By assembling these pieces, I can clarify what our table truly consists of. The metadata file now correctly describes the table, as it points to the manifest list, which identifies the manifest files, directing us to the underlying data files and encompassing these snapshots. I can create snapshot one, snapshot two, and so forth, housing multiple snapshots. Additionally, this setup might point to another manifest list, which could reference another manifest file and possibly a new Parquet file, with some parts of the new snapshot containing old data that was already included in preceding versions of the table.
With the addition of the metadata file, I finally have a mechanism that enables a consistent view of the data, even as both the data and the schema evolve. That’s quite impressive, and all of this structure is fundamentally built upon Parquet files and small JSON segments distributed throughout an S3 bucket.
This framework provides a wealth of functionality. One more layer we can introduce is the catalog, which essentially consolidates information about my table. For instance, if my table is named “thermostats,” this catalog links back to the metadata file, allowing me to navigate my Iceberg data effectively.
So, that encapsulates the basic logical architecture of Apache Iceberg. When exploring a new system, I prefer understanding what it consists of and how it operates physically. While the logical structure is significant, these elements are ultimately just files. Are we dealing with a database, or does Iceberg function as a server process? Can I simply go purchase it from iceberg.tech or something similar? The answer is no; it functions as a specification, and the components are highly pluggable.
For instance, the catalog could be a Hive Metastore, a JDBC database, or even SQLite running on a Raspberry Pi, depending on your preferences. Essentially, it’s a database that keeps track of where the metadata files are located.
In the streaming domain, Iceberg allows us to store our data in a data lake while maintaining relational database-like semantics around that data, despite it predominantly being Parquet files. It also gives us flexibility in terms of how we query that data. There isn’t a centralized server or a singular entry point; instead, a variety of libraries are accessible for use. You may write code in Java, Python, Flink, Spark, or other compatible tools like Presto, which enables sophisticated joins across tables. An entire ecosystem exists atop Iceberg, adhering to an open standard, allowing you to query as needed.
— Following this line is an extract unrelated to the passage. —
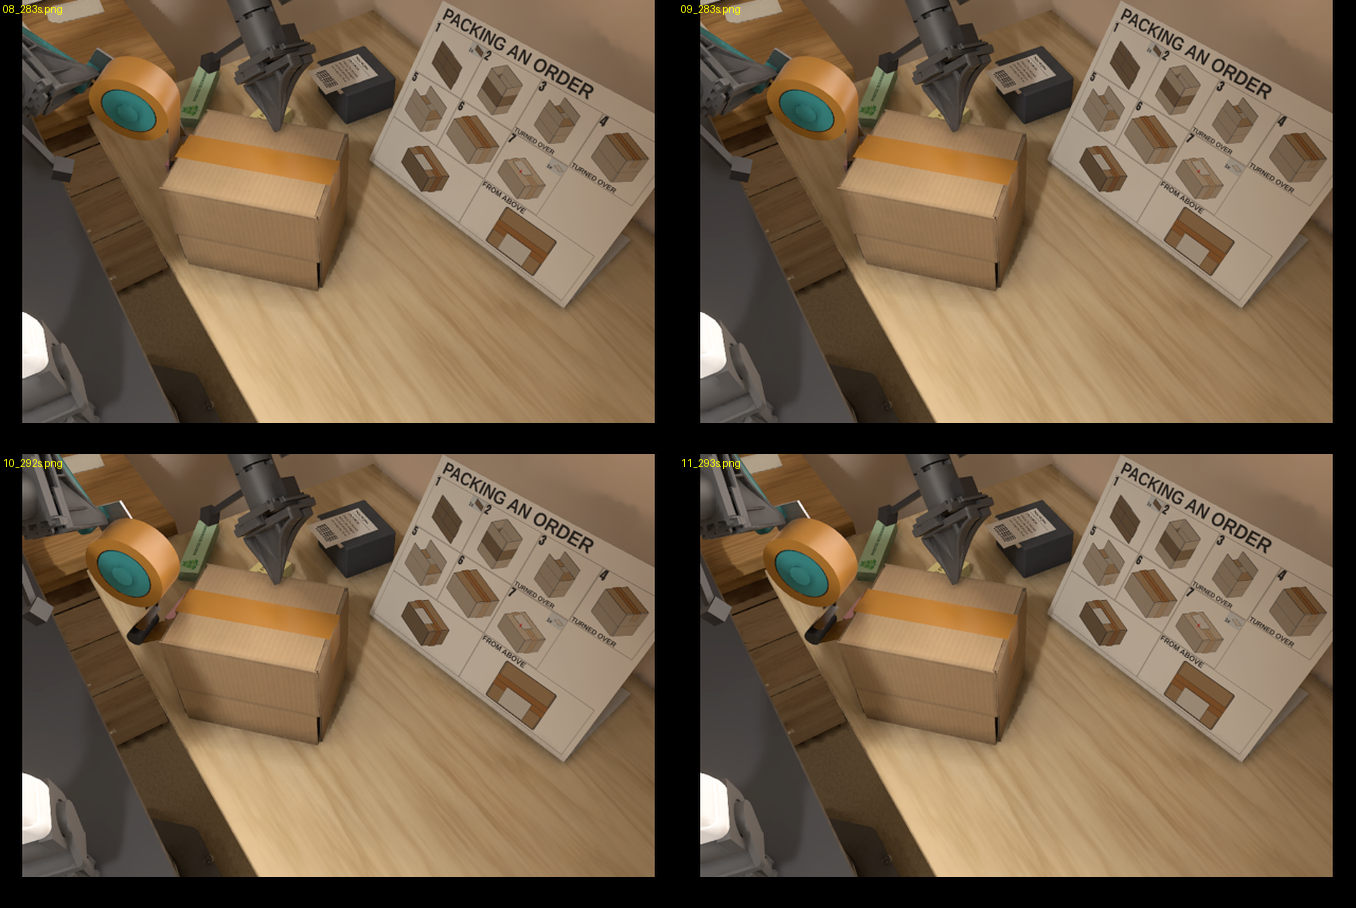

Moreover, Iceberg opens exciting possibilities in the streaming landscape. At Confluent, we’ve realized that what primarily feeds a data lake is often not just a batch process. Nowadays, it’s likely one or more Kafka topics that are populating that data lake or writing to those Parquet files.
This brings us to a significant question: why maintain a distinction between the streaming environment and Iceberg? Why not enable Iceberg semantics directly on top of the streamed data? Confluent’s solution for this is known as Table Flow. This integrates the changes within a Kafka topic, including schema changes through the schema registry and governance features of Confluent Cloud, ensuring that all relevant manifest files, lists, and metadata files are kept up-to-date.
Thus, when you access Iceberg, you can direct it at your Kafka topic. This approach eliminates the traditional copying from one environment to another, which is quite innovative. Clearly, there’s much more to explore regarding Iceberg—its mechanisms for handling updates, upserts, deletes, and transaction management involve many intricate steps. There’s so much to discuss and learn, and I hope this overview has provided a solid foundation regarding the rationale, logical architecture, and modern implications of this vital technology.